Avdullah Hoti a assuré qu’il excluait toute option d’échange territorial. Mais comment ne pas soupçonner que, derrière des déclarations publiques qui se veulent rassurantes, d'autres discours se tiennent dans l'arrière-cour politico-diplomatique ? L'enquête de Jeta Xharra pour Prishtina Insight ne fait que confirmer ces soupçons : en 2019, l’agence de communication française Majorelle PR & Events a reçu 168 000 euros pour promouvoir l’idée d’un échange territorial comme solution pour un « accord final » entre le Kosovo et la Serbie. La somme aurait été versée par le ministère kosovar de l’Intégration européenne, qui était à l'époque sous contrôle du PDK, le parti du président Hashim Thaçi.

En Serbie, l'actualité n'est pas fixée sur le « dialogue » avec Kosovo mais sur les élections du 21 juin. Et avec son parti, le SNS, Aleksandar Vučić est en train d'inventer le cyber-populisme. Le président serbe mène sa campagne électorale sur Zoom et célèbre l’union sacrée électronique. Cet « avènement du peuple en ligne » pourrait bien être une fenêtre dystopique sur notre avenir politique où les relations patron-client sont renforcées par les nouvelles technologies. Le « peuple » est enfin totalement passé dans la sphère de la représentation et de la simulation, un cyber-peuple facilement orientable et toujours plus fidèle aux consignes du pouvoir.

100 ans

Le 4 juin 2020 marquait les 100 ans de la signature du traité de Trianon, qui a redessiné les frontières de l'Europe au sortir de la Première Guerre mondiale. Le démantèlement de l'Empire austro-hongrois a eu pour conséquence de faire passer 3,3 millions de Hongrois sous domination étrangère, un traumatisme pour la Hongrie. Détachés de la « mère-patrie », les Magyars de Voïvodine ont perdu la position privilégiée qu’ils occupaient jusque-là. Même si leurs droits ont été reconnus, ils ont peiné à se faire entendre au sein du nouvel État yougoslave. En 100 ans, cependant, leur amertume semble avoir bien diminué, notamment grâce à la citoyenneté européenne dont ils ont pu bénéficier au titre de la diaspora hongroise.

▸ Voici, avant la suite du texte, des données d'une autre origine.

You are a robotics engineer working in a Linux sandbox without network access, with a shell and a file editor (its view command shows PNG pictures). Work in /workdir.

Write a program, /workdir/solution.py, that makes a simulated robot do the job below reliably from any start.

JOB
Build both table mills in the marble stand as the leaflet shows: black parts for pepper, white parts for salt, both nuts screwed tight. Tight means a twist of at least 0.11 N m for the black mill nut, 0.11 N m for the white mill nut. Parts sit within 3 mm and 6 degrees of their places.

Côté roumain, le Pays sicule reste pomme de discorde entre la Roumanie et la Hongrie. Les magyarophones de Roumanie se retrouvent pris entre le nationalisme roumain, endossé récemment par le président Klaus Iohannis, et le nationalisme hongrois cultivé par Viktor Orbán. Les brouilles diplomatiques sont régulières. La dernière date d'avril 2020 et a été déclenchée par un projet de loi sur l’autonomie des Sicules, discuté au Parlement roumain avant d’être finalement rejeté.

Il n’avait jamais remis les pieds en Bulgarie depuis sa fuite en 1956 et il refusait de parler bulgare en public. Christo entretenait des rapports complexes avec son pays natal, certains lui reprochaient son manque de « patriotisme », n'acceptant pas que l'enfant prodige, devenu artiste international et citoyen du monde, n'ait jamais voulu revenir sur ses pas ou boucler la boucle. Il a terminé sa vie le 1er juin à New York, sa terre d'adoption. Toutefois, certains ouvriers bulgares travaillant sur les œuvres de Christo et Jeanne-Claude, son binôme artistique, se souviennent que la Bulgarie n'avait pas été entièrement effacée de sa matrice : certains ont raconté que l’artiste était tout à fait à l’aise avec eux et leur adressait toujours la parole avec le sourire et… en bulgare.